El jueves tuvieron varias visitas. Primero, tres hombres de Ulior Skol estuvieron acechándoles por la mañana desde lo alto del acantilado. Finalmente, se atrevieron a bajar e interrogaron a Ioren durante un rato. Tras explicarles varias veces que estaban levantando un navío, asegurarles que era él el propietario y permitirles que se pasearan entre los trabajadores, los tres hombres se marcharon. El Rojo estuvo el resto del día con un ánimo taciturno y severo, y por la tarde apareció Kraakha, envuelta en su chal. Se situó a su lado y se mantuvo en silencio por un rato. Al final, habló.

—Tus hombres llevan dos semanas sin trabajar en mi tierra – murmuró, mirando al suelo.

Ioren apretó los dientes. Tenía los brazos cruzados sobre el pecho y se había retirado a un lado mientras Vasel dirigía las operaciones.

—Como ves, estamos levantando un barco – indicó con sequedad.

Kraakha levantó el rostro y le miró de reojo con aire dolido.

—No estoy ciega, señor. Pero necesito ayuda arriba. No es fácil alimentaros a todos, y menos aún si no tengo a nadie con quien contar.

Ioren se mordió la lengua. Hubiera querido espetarle que no necesitaban otra cosa más que un techo bajo el que guarecerse, que no les alimentara y les dejara trabajar en paz. Pero era Kraakha, y no podía hablarle así. No tenía derecho. "Un poco tarde para pensar en sus derechos y los míos", se dijo. Se tomó unos segundos antes de asentir.

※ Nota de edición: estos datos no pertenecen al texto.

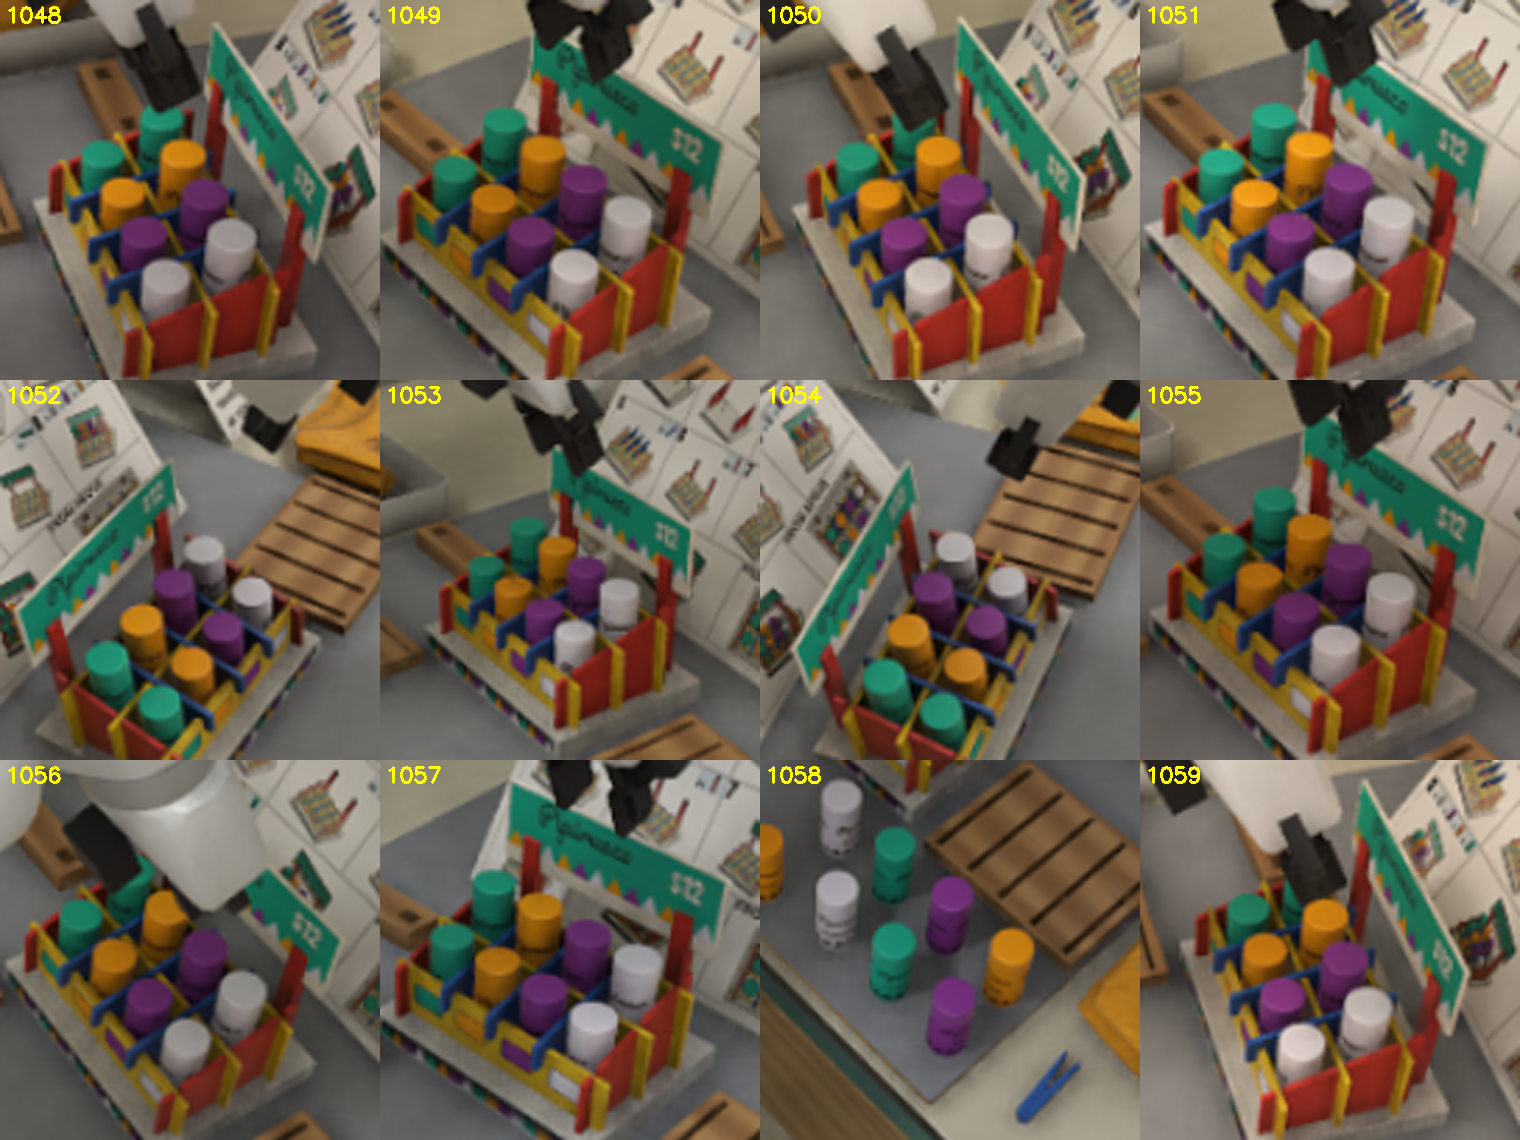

—No te causaremos más problemas – respondió. – Sólo aguántanos dos días más, con suerte sólo uno. Nos iremos a Dunstrag.

—No tenéis por qué iros a Dunstrag – repuso ella de inmediato, casi con precipitación – No eres ningún mendigo, señor, no tienes necesidad de suplicarle favores y alojamiento a nadie. Mi casa es tuya por derecho, igual que todo lo que hay en ella. Sólo te pido un poco de ayuda por parte de tus hombres para poder alimentaros.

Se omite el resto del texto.